Shakespeare? Schon viel über ihn, doch noch keines seiner Werke gelesen. Aber dafür habe ich sein Geburtshaus in Stratford-upon-Avon sowie den Nachbau des Globe Theatre am Südufer der Themse in London besucht.

Seine Stücke waren schon immer ein Quell der Inspiration für Autoren. Man denke an das Hogarth-Shakespeare-Projekt aus dem Jahr 2013, als renommierte Autorinnen/Autoren Neuinterpretationen seiner Stücke geschrieben haben. Beteiligt daran waren u.a. Margaret Atwood, Ann Tyler, Edward St Aubyn, aber auch Jo Nesbø, der sich „Macbeth“ widmete. Und dessen Version vom Leben und Sterben des schottischen Königs ist auch die einzige, die ich kenne, weshalb ich recht unbedarft an Isabelle Schulers „Ich, Lady Macbeth“ herangegangen bin.

Der Roman nimmt uns mit ins frühmittelalterliche Schottland und wirft einen Blick auf die Kindheit und Jugend von Gruoch, der späteren Lady Macbeth, Enkelin des früheren Königs Coinneach. Das Christentum ist nun die offizielle Religion im Norden. Obwohl das Erbe der Pikten ausgelöscht werden soll, werden deren Riten noch immer im Verborgenen praktiziert, auch in Gruochs Familie. Ihre Großmutter hat druidische Wurzeln, und ein Besuch bei ihr wird Gruochs Leben bestimmen, denn sie hat in einer Vision eine große Zukunft für ihre Enkelin gesehen:

„Du wirst die Größte von uns allen sein. Dein Ruhm wird sich in ganz Schottland bis nach England ausbreiten. Alles Land, das deine Füße berühren und das deine Augen sehen, wird dir gehören. Du wirst viel mehr sein. Du wirst unsterblich sein.“

Und es ist diese Prophezeiung, die das Leben und das Handeln des Mädchens in den kommenden Jahren bestimmen wird. Gruoch verinnerlicht sie, setzt alles daran, Herrscherin von Schottland zu werden, und folgt zielgerichtet und mit viel Kalkül diesem Plan.

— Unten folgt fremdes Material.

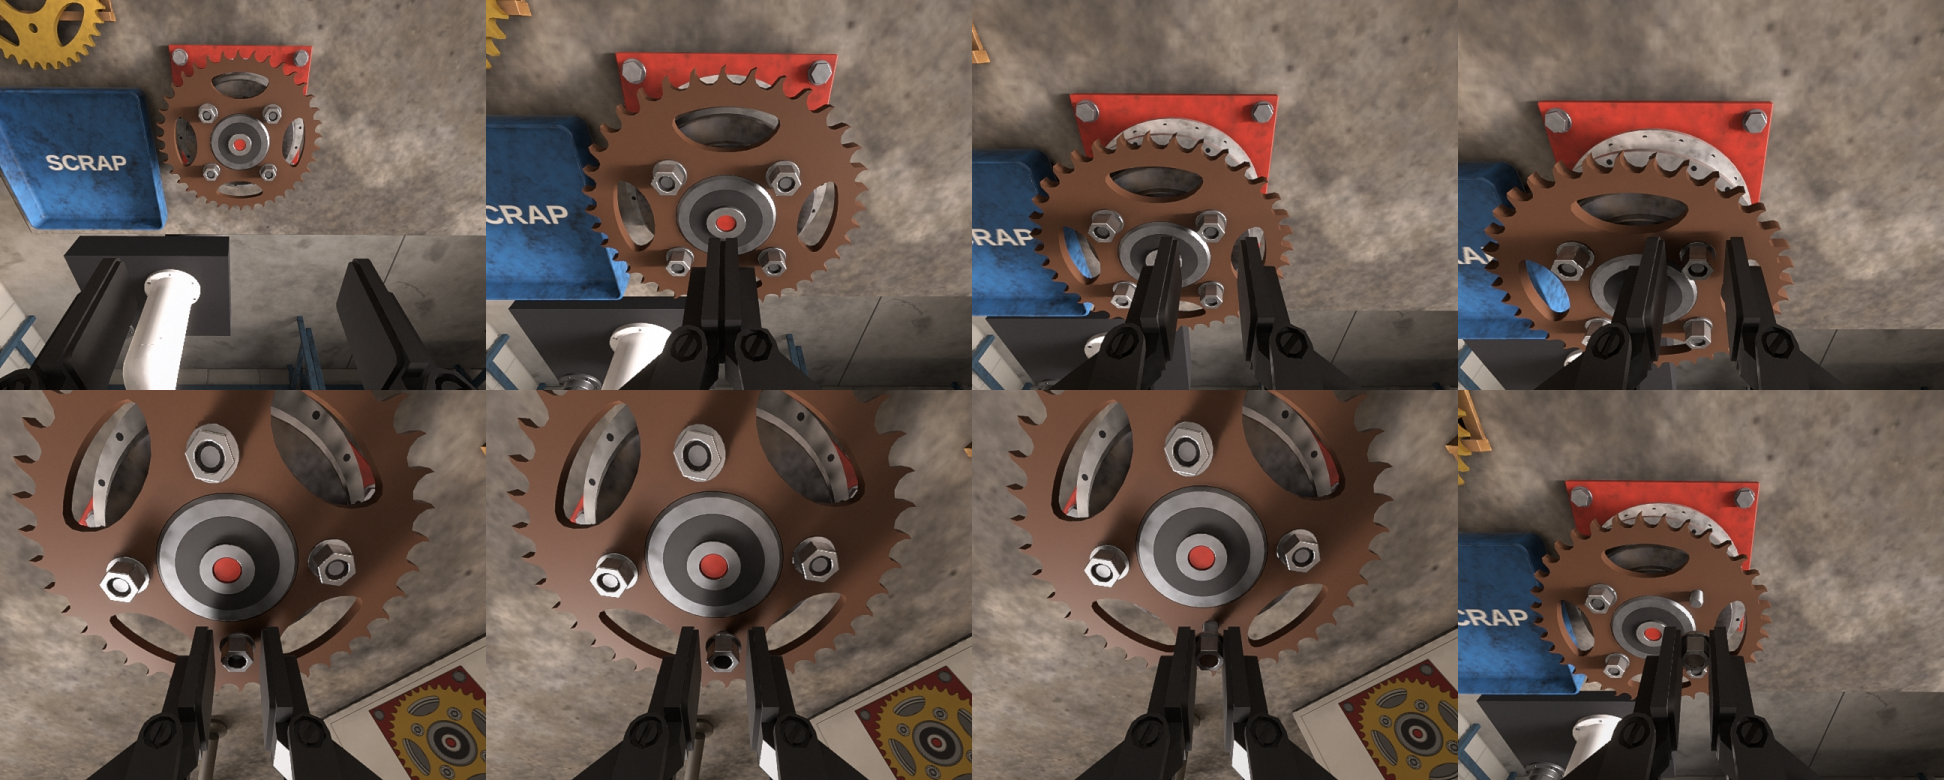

Schulers Blick auf Gruoch ist feministisch geprägt und zeigt am Beispiel der Protagonistin ungeschönt die Rolle der Frau in dieser von Männern dominierten Welt, in der eine junge Frau mit List, Intrigen und jeder Menge Wut agieren muss, um ans Ziel zu gelangen. Sympathiepunkte konnte sie bei mir nicht sammeln, dafür war sie bei all ihrem Handeln zu verbissen, zu skrupellos, zu sehr auf ihren eigenen Vorteil bedacht. Natürlich darf man bezweifeln, ob eine Heranwachsende tatsächlich so zielgerichtet und rational vorgeht, wie wir es bei der Protagonistin sehen. Aber da die spätere Lady Macbeth in der Tat eine real existierende Person war, ist davon auszugehen, dass das eine oder andere Körnchen Wahrheit in diesem Roman zu finden ist.

Ein interessanter, unterhaltsamer Blick auf eine der schillerndsten Figuren in Shakespeares Oeuvre, ein leicht lesbarer historischer Roman, durchaus auch für die Altersgruppe 16+ geeignet und ein passender Einstieg in das Werk des Barden von Stratford-upon-Avon.